Although she already had.

She wasn’t sure what had come over her, but the words slipped out, and Nico had not only seemed unsurprised, but pleased to hear them.

“See what I mean, Johnny?”

Faith stood up.

“Oh, just stop it, Evie. You know, I like the idea of a swim, Johnny, so I think I’ll go change and do just that. Will either of you join me?”

Evie grimaced. She had never been much of a swimmer, but it didn’t hurt to ask. Stranger things had happened, like the way she had been talking just now.

“Come along, Evie, let’s go. You can borrow one of Faith’s bathing dresses.”

Johnny reached out and grabbed Evie’s hand, pulling her up and hauling her toward the hall and grand staircase.

Faith followed, smiling a little at their play, and wondering what Thomas was up to.

On a usual day, he might be here with them, encouraging Evie to go with them into the water.

How long would he stay away, and when he returned to their meetings with Uncle Will, would things be different between them?

“Oh, Lillian! We forgot!”

The three of them quickly changed into bathing outfits, and found Lillian at the bottom of the stairs holding a tray. She was a bit slower than she had been during their childhoods, and their earlier banter had distracted them from the sweet concoction she now carried on the tray in her hands.

“I’ll set this outside on the table in the garden,” she explained, accurately divining where they were headed.

“No, thank you, I think we’ll manage.”

Johnny took the tray from Lillian carefully, and she relinquished it without protest, offering him a little nod before she turned away.

“I want to know what her story is,” Evie said, watching the maid leave before following Johnny and Faith outside, pushing the door open for Johnny as he held the tray.

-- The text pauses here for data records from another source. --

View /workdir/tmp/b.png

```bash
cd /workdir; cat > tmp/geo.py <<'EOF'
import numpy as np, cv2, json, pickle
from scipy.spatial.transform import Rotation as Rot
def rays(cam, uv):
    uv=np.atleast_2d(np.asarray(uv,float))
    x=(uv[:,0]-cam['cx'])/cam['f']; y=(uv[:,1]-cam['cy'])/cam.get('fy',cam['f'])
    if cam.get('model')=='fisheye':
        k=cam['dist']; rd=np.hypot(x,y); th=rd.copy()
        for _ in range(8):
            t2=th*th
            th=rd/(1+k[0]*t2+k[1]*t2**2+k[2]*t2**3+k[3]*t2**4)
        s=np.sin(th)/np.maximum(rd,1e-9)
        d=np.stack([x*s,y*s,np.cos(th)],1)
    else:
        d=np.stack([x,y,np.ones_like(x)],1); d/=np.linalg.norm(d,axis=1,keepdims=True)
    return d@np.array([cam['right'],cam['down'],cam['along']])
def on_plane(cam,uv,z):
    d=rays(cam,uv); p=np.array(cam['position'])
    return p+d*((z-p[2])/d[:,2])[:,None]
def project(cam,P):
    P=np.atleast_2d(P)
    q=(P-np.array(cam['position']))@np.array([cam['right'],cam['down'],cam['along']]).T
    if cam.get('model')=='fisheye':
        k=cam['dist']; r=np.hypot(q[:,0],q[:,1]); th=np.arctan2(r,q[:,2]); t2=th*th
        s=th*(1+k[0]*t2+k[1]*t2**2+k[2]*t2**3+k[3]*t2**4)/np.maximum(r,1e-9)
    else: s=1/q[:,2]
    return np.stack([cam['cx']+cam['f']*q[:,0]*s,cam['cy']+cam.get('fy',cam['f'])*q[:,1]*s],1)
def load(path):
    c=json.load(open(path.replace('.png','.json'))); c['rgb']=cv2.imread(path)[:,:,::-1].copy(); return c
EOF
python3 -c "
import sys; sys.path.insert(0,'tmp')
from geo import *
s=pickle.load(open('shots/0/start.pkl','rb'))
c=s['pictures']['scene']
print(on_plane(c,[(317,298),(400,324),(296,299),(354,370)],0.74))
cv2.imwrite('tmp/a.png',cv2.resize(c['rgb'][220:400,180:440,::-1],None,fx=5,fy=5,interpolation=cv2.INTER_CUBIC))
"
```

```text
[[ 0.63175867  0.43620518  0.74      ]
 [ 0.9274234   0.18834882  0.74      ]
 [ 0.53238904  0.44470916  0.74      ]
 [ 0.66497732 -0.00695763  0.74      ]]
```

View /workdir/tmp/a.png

The three small glass dishes on it were overfilled with ice cream, with strawberries poking deliciously through the creamy lumps.

Faith knew her grandmother would have a fit to see them eating so much, but she felt sure that no secrets were kept between her grandmother and her maid, so perhaps her grandmother had a hand in this as well as her parents.

Or instead of her parents.

Just as Evie wondered about Lillian, Faith began to wonder about her grandmother.

What kind of woman had raised her father and her aunts? A woman who saw her son marry a housemaid, one daughter marry an heir, and her youngest marry a boy who made deliveries on his bicycle?

Maybe, just maybe, it was a woman who would see her oldest granddaughter courted by an Italian boy who wore an apron and baked cookies with his younger brothers and sisters, who would help design one of the greatest skyscrapers in the country?